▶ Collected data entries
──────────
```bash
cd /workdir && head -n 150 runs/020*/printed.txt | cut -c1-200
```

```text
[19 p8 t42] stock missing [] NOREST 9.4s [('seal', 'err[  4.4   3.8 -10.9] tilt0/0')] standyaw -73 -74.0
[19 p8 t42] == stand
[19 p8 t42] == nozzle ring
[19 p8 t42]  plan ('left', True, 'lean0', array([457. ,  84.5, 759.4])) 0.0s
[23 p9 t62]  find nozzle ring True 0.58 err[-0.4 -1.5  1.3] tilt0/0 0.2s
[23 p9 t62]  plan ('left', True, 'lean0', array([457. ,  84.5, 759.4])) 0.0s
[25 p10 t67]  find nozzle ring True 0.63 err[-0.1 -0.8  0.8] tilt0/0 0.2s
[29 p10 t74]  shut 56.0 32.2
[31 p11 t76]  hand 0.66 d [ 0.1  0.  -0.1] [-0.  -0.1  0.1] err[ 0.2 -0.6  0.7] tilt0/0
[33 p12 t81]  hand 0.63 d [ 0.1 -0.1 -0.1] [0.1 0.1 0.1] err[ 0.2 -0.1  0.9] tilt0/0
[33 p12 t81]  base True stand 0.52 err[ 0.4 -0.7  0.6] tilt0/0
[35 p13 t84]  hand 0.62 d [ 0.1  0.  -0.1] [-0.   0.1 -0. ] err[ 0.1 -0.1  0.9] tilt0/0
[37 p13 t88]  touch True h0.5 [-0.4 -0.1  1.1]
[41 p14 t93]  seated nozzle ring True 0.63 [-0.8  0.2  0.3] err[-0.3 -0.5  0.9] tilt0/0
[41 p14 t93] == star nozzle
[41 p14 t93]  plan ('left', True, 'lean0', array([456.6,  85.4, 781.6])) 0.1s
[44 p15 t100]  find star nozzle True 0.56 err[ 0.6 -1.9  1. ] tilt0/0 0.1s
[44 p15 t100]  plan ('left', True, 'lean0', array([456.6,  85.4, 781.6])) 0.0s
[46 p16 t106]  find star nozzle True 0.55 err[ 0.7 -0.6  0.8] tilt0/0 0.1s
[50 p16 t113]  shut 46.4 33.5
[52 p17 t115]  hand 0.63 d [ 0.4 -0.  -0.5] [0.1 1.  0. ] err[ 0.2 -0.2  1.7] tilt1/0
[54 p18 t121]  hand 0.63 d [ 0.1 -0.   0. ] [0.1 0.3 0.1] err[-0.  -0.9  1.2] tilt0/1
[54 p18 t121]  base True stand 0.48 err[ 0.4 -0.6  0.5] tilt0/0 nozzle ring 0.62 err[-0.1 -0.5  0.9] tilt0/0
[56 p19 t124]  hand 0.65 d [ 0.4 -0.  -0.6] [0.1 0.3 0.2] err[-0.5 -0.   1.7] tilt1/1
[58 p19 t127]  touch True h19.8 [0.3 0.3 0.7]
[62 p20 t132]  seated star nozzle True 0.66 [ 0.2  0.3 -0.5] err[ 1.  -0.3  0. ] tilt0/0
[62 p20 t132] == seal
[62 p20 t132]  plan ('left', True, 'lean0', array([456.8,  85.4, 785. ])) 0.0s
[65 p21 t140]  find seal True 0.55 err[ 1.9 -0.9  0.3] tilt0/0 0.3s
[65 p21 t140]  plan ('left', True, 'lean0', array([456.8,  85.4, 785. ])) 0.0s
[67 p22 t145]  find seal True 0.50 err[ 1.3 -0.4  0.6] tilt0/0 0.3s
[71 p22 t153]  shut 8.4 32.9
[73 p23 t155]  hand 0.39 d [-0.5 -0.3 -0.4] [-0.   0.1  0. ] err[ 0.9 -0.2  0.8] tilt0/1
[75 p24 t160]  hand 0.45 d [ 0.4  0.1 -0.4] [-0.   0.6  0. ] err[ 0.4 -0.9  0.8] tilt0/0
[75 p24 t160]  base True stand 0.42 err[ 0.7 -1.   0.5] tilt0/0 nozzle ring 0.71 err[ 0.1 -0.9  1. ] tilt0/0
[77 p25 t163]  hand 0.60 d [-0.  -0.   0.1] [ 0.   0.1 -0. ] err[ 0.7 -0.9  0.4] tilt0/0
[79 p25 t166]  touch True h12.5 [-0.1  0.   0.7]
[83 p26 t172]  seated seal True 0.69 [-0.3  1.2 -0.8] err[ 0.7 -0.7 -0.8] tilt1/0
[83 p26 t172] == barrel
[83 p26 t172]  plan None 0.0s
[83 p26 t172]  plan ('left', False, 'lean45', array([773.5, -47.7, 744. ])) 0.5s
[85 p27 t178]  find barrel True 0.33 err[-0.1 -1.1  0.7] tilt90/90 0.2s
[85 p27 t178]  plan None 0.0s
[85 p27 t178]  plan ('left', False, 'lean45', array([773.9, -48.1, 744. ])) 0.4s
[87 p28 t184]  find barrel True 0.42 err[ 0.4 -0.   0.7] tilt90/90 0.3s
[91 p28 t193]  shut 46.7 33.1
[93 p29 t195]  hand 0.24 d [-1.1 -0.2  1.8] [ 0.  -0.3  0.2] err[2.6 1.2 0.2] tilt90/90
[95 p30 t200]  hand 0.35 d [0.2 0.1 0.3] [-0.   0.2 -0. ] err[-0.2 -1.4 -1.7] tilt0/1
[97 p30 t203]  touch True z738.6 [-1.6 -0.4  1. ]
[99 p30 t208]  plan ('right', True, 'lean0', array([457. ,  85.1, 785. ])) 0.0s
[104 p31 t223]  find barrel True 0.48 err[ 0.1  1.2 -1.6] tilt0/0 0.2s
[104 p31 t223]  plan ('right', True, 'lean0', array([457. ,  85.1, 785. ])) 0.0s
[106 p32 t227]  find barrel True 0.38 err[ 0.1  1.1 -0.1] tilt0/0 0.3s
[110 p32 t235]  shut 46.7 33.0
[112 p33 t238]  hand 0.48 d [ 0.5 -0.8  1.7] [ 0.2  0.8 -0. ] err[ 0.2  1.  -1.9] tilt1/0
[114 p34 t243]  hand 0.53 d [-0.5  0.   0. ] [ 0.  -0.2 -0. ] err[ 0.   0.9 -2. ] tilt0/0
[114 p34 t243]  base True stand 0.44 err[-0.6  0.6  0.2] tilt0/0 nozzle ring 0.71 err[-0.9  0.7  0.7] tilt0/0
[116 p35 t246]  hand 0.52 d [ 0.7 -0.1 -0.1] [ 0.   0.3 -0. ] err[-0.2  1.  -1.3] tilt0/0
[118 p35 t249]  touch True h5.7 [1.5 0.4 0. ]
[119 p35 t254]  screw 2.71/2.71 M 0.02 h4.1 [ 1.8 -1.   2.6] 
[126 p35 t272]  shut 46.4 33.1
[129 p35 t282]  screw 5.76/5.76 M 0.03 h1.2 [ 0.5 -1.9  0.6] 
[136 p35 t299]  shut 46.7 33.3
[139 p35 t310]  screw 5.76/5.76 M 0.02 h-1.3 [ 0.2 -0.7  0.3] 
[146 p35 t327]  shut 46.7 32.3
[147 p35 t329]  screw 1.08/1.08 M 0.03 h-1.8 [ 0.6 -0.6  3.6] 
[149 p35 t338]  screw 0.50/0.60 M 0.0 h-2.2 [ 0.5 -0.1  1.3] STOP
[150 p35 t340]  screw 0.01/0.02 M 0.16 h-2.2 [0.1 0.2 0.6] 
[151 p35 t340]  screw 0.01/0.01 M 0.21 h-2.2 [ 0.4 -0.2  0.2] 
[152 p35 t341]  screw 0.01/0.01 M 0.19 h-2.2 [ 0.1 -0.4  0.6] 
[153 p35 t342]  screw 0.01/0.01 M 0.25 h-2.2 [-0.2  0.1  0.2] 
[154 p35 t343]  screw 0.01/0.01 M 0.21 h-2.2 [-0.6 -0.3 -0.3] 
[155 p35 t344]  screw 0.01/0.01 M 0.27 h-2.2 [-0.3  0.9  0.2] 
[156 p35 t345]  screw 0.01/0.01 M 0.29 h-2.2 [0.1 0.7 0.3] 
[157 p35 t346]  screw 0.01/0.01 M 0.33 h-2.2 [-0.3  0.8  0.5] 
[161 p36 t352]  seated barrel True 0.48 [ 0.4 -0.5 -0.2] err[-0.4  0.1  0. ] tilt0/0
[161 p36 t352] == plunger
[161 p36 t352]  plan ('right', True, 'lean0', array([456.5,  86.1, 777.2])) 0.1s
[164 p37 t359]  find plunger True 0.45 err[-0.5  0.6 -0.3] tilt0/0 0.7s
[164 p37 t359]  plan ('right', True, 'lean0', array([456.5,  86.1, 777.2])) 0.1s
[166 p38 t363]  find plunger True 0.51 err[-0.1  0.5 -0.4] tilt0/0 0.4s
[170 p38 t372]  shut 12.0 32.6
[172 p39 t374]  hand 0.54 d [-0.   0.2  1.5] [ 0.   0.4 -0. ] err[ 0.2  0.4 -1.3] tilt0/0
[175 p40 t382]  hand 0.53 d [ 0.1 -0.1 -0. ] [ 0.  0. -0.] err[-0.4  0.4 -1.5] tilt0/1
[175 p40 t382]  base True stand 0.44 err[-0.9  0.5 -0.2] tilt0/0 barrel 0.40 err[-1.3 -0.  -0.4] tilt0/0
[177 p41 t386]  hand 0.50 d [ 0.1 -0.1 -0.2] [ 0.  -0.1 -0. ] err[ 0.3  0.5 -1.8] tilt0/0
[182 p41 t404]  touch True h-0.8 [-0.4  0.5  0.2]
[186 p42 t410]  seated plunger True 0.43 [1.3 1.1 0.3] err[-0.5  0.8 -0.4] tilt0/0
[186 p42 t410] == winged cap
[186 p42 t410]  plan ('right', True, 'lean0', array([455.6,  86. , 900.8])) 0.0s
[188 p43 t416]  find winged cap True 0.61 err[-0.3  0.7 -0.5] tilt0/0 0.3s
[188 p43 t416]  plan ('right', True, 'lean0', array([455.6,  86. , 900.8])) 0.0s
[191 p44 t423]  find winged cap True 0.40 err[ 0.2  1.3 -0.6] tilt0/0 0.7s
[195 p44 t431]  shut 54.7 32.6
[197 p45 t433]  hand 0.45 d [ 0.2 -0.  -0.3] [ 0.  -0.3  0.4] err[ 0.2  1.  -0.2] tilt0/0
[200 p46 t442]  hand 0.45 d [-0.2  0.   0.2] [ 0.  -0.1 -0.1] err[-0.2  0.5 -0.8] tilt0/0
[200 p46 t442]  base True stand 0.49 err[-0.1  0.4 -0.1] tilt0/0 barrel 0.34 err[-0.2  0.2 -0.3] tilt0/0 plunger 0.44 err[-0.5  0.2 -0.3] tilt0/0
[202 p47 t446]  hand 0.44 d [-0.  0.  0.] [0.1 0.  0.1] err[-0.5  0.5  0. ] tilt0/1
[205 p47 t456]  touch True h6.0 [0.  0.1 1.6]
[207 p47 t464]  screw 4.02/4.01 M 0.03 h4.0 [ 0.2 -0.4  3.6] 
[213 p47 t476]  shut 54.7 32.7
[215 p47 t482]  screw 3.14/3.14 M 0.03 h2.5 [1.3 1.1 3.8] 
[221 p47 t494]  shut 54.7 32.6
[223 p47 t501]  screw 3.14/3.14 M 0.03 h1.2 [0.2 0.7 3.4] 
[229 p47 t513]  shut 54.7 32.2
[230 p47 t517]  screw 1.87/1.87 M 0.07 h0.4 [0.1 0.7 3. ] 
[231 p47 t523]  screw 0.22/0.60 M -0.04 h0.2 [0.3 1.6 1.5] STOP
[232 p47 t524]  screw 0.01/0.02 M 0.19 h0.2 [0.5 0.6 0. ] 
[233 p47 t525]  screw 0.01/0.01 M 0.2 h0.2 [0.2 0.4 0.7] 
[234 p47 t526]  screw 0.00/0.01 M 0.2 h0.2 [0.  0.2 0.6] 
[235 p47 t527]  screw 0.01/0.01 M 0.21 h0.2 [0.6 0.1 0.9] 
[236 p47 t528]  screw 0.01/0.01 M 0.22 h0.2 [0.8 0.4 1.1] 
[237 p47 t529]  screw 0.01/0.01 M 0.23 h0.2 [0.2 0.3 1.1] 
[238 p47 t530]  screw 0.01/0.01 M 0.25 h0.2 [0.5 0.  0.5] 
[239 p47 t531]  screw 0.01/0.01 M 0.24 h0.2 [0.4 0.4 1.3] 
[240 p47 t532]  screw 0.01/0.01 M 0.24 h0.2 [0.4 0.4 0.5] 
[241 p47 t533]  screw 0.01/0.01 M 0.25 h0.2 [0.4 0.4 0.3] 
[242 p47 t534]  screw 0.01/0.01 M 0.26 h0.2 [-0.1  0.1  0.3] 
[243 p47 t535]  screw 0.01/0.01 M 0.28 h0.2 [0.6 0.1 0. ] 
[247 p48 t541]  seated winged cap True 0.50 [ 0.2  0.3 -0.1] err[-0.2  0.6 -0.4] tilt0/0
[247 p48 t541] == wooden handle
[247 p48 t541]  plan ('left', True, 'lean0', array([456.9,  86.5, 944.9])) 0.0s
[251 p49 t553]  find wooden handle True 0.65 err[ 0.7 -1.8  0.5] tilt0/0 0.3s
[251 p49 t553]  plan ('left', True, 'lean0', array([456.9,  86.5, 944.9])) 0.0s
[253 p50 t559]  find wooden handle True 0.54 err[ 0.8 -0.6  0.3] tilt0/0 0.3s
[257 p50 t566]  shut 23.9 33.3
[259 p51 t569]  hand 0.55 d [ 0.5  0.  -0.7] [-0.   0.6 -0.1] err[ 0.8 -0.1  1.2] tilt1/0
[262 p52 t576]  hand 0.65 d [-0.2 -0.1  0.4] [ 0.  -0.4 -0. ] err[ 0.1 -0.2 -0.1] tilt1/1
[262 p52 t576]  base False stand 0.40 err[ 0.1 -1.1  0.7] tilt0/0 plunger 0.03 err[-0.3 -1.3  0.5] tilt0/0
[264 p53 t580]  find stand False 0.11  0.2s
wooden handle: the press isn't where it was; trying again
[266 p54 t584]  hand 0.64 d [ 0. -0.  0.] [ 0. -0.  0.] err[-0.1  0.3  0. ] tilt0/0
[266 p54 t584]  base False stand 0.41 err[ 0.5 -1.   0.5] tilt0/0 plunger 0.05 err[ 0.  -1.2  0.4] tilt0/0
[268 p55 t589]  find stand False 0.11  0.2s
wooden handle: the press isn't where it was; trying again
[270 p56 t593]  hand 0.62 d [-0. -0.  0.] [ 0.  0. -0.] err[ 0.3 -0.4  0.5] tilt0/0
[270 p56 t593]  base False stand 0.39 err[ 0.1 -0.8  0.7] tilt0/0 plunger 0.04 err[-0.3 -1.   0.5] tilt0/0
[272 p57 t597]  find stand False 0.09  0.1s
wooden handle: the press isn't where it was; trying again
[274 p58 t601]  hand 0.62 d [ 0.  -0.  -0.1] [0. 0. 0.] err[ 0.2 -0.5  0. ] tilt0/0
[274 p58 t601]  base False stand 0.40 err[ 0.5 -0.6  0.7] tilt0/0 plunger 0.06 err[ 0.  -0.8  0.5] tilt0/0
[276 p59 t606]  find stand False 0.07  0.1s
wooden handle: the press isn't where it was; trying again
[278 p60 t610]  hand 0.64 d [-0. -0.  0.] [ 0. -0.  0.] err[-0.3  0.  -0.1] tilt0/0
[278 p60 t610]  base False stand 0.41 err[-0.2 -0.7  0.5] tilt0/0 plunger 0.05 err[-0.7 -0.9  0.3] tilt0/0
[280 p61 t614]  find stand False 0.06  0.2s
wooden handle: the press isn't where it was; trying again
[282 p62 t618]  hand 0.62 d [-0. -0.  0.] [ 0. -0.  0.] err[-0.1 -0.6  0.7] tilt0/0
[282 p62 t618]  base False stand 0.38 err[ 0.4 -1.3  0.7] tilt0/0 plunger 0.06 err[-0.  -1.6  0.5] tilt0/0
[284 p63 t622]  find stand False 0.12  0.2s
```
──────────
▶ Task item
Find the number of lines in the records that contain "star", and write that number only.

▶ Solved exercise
4